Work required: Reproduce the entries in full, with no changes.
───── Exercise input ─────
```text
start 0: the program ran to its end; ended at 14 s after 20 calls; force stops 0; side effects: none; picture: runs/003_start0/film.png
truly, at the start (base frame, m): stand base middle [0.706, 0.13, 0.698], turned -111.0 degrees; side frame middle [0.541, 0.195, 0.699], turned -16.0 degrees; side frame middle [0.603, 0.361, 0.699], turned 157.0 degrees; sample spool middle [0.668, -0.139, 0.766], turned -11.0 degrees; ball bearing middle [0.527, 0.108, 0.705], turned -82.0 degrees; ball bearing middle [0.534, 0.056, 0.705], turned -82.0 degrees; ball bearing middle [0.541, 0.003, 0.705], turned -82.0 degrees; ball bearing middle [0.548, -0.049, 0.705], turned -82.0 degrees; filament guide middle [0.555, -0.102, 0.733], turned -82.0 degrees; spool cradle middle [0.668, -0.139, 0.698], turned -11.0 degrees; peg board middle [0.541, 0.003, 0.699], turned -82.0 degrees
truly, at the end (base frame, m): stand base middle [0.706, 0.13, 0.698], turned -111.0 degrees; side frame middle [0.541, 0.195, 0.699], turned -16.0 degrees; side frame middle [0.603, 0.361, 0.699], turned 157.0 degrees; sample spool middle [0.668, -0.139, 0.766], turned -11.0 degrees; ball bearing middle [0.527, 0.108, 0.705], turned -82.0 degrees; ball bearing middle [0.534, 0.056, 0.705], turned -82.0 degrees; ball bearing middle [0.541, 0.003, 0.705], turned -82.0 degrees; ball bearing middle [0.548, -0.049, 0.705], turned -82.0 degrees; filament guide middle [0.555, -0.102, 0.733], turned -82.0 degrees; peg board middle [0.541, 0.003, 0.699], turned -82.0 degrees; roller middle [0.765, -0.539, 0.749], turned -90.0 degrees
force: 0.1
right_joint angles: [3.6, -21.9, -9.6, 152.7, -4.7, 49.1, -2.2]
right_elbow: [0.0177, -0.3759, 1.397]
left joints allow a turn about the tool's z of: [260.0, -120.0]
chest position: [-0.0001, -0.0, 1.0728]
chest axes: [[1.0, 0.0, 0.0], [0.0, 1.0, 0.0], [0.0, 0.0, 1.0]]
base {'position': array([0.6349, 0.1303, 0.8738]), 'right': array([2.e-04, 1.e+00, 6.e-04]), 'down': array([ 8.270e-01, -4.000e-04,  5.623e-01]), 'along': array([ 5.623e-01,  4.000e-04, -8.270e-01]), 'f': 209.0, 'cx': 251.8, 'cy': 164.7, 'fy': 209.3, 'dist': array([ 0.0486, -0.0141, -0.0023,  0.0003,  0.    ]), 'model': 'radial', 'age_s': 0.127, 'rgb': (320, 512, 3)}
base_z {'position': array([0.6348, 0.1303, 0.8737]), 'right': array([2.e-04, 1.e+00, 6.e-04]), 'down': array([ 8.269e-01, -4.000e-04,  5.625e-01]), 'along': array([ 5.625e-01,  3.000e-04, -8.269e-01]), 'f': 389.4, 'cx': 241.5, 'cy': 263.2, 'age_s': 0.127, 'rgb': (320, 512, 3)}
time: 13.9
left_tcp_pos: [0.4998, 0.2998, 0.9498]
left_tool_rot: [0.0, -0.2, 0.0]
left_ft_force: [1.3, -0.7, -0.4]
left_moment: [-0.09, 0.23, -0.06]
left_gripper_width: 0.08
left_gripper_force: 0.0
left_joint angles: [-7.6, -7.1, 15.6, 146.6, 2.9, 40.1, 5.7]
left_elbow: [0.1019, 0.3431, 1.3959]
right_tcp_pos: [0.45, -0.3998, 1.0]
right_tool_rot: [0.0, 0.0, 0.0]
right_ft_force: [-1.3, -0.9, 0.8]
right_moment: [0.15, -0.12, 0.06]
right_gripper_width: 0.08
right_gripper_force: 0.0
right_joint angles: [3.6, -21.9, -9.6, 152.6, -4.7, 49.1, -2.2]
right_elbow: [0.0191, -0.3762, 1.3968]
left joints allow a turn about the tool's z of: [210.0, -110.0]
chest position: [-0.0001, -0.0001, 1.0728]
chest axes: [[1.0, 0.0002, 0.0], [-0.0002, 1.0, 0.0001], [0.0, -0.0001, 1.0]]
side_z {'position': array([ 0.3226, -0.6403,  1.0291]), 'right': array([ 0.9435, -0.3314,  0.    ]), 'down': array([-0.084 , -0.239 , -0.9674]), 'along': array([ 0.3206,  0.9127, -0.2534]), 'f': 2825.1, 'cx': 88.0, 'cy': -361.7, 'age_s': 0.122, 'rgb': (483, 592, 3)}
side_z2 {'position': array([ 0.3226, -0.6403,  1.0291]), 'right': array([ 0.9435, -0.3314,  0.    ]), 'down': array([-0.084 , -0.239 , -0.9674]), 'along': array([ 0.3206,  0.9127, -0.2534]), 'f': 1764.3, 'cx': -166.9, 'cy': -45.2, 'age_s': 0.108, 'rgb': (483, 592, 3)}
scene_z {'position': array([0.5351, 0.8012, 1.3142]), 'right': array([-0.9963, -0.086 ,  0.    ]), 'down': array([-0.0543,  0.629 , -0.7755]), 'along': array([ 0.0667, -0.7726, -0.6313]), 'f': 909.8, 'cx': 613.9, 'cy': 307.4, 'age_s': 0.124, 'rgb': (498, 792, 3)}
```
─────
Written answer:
```text
start 0: the program ran to its end; ended at 14 s after 20 calls; force stops 0; side effects: none; picture: runs/003_start0/film.png
truly, at the start (base frame, m): stand base middle [0.706, 0.13, 0.698], turned -111.0 degrees; side frame middle [0.541, 0.195, 0.699], turned -16.0 degrees; side frame middle [0.603, 0.361, 0.699], turned 157.0 degrees; sample spool middle [0.668, -0.139, 0.766], turned -11.0 degrees; ball bearing middle [0.527, 0.108, 0.705], turned -82.0 degrees; ball bearing middle [0.534, 0.056, 0.705], turned -82.0 degrees; ball bearing middle [0.541, 0.003, 0.705], turned -82.0 degrees; ball bearing middle [0.548, -0.049, 0.705], turned -82.0 degrees; filament guide middle [0.555, -0.102, 0.733], turned -82.0 degrees; spool cradle middle [0.668, -0.139, 0.698], turned -11.0 degrees; peg board middle [0.541, 0.003, 0.699], turned -82.0 degrees
truly, at the end (base frame, m): stand base middle [0.706, 0.13, 0.698], turned -111.0 degrees; side frame middle [0.541, 0.195, 0.699], turned -16.0 degrees; side frame middle [0.603, 0.361, 0.699], turned 157.0 degrees; sample spool middle [0.668, -0.139, 0.766], turned -11.0 degrees; ball bearing middle [0.527, 0.108, 0.705], turned -82.0 degrees; ball bearing middle [0.534, 0.056, 0.705], turned -82.0 degrees; ball bearing middle [0.541, 0.003, 0.705], turned -82.0 degrees; ball bearing middle [0.548, -0.049, 0.705], turned -82.0 degrees; filament guide middle [0.555, -0.102, 0.733], turned -82.0 degrees; peg board middle [0.541, 0.003, 0.699], turned -82.0 degrees; roller middle [0.765, -0.539, 0.749], turned -90.0 degrees
force: 0.1
right_joint angles: [3.6, -21.9, -9.6, 152.7, -4.7, 49.1, -2.2]
right_elbow: [0.0177, -0.3759, 1.397]
left joints allow a turn about the tool's z of: [260.0, -120.0]
chest position: [-0.0001, -0.0, 1.0728]
chest axes: [[1.0, 0.0, 0.0], [0.0, 1.0, 0.0], [0.0, 0.0, 1.0]]
base {'position': array([0.6349, 0.1303, 0.8738]), 'right': array([2.e-04, 1.e+00, 6.e-04]), 'down': array([ 8.270e-01, -4.000e-04,  5.623e-01]), 'along': array([ 5.623e-01,  4.000e-04, -8.270e-01]), 'f': 209.0, 'cx': 251.8, 'cy': 164.7, 'fy': 209.3, 'dist': array([ 0.0486, -0.0141, -0.0023,  0.0003,  0.    ]), 'model': 'radial', 'age_s': 0.127, 'rgb': (320, 512, 3)}
base_z {'position': array([0.6348, 0.1303, 0.8737]), 'right': array([2.e-04, 1.e+00, 6.e-04]), 'down': array([ 8.269e-01, -4.000e-04,  5.625e-01]), 'along': array([ 5.625e-01,  3.000e-04, -8.269e-01]), 'f': 389.4, 'cx': 241.5, 'cy': 263.2, 'age_s': 0.127, 'rgb': (320, 512, 3)}
time: 13.9
left_tcp_pos: [0.4998, 0.2998, 0.9498]
left_tool_rot: [0.0, -0.2, 0.0]
left_ft_force: [1.3, -0.7, -0.4]
left_moment: [-0.09, 0.23, -0.06]
left_gripper_width: 0.08
left_gripper_force: 0.0
left_joint angles: [-7.6, -7.1, 15.6, 146.6, 2.9, 40.1, 5.7]
left_elbow: [0.1019, 0.3431, 1.3959]
right_tcp_pos: [0.45, -0.3998, 1.0]
right_tool_rot: [0.0, 0.0, 0.0]
right_ft_force: [-1.3, -0.9, 0.8]
right_moment: [0.15, -0.12, 0.06]
right_gripper_width: 0.08
right_gripper_force: 0.0
right_joint angles: [3.6, -21.9, -9.6, 152.6, -4.7, 49.1, -2.2]
right_elbow: [0.0191, -0.3762, 1.3968]
left joints allow a turn about the tool's z of: [210.0, -110.0]
chest position: [-0.0001, -0.0001, 1.0728]
chest axes: [[1.0, 0.0002, 0.0], [-0.0002, 1.0, 0.0001], [0.0, -0.0001, 1.0]]
side_z {'position': array([ 0.3226, -0.6403,  1.0291]), 'right': array([ 0.9435, -0.3314,  0.    ]), 'down': array([-0.084 , -0.239 , -0.9674]), 'along': array([ 0.3206,  0.9127, -0.2534]), 'f': 2825.1, 'cx': 88.0, 'cy': -361.7, 'age_s': 0.122, 'rgb': (483, 592, 3)}
side_z2 {'position': array([ 0.3226, -0.6403,  1.0291]), 'right': array([ 0.9435, -0.3314,  0.    ]), 'down': array([-0.084 , -0.239 , -0.9674]), 'along': array([ 0.3206,  0.9127, -0.2534]), 'f': 1764.3, 'cx': -166.9, 'cy': -45.2, 'age_s': 0.108, 'rgb': (483, 592, 3)}
scene_z {'position': array([0.5351, 0.8012, 1.3142]), 'right': array([-0.9963, -0.086 ,  0.    ]), 'down': array([-0.0543,  0.629 , -0.7755]), 'along': array([ 0.0667, -0.7726, -0.6313]), 'f': 909.8, 'cx': 613.9, 'cy': 307.4, 'age_s': 0.124, 'rgb': (498, 792, 3)}
```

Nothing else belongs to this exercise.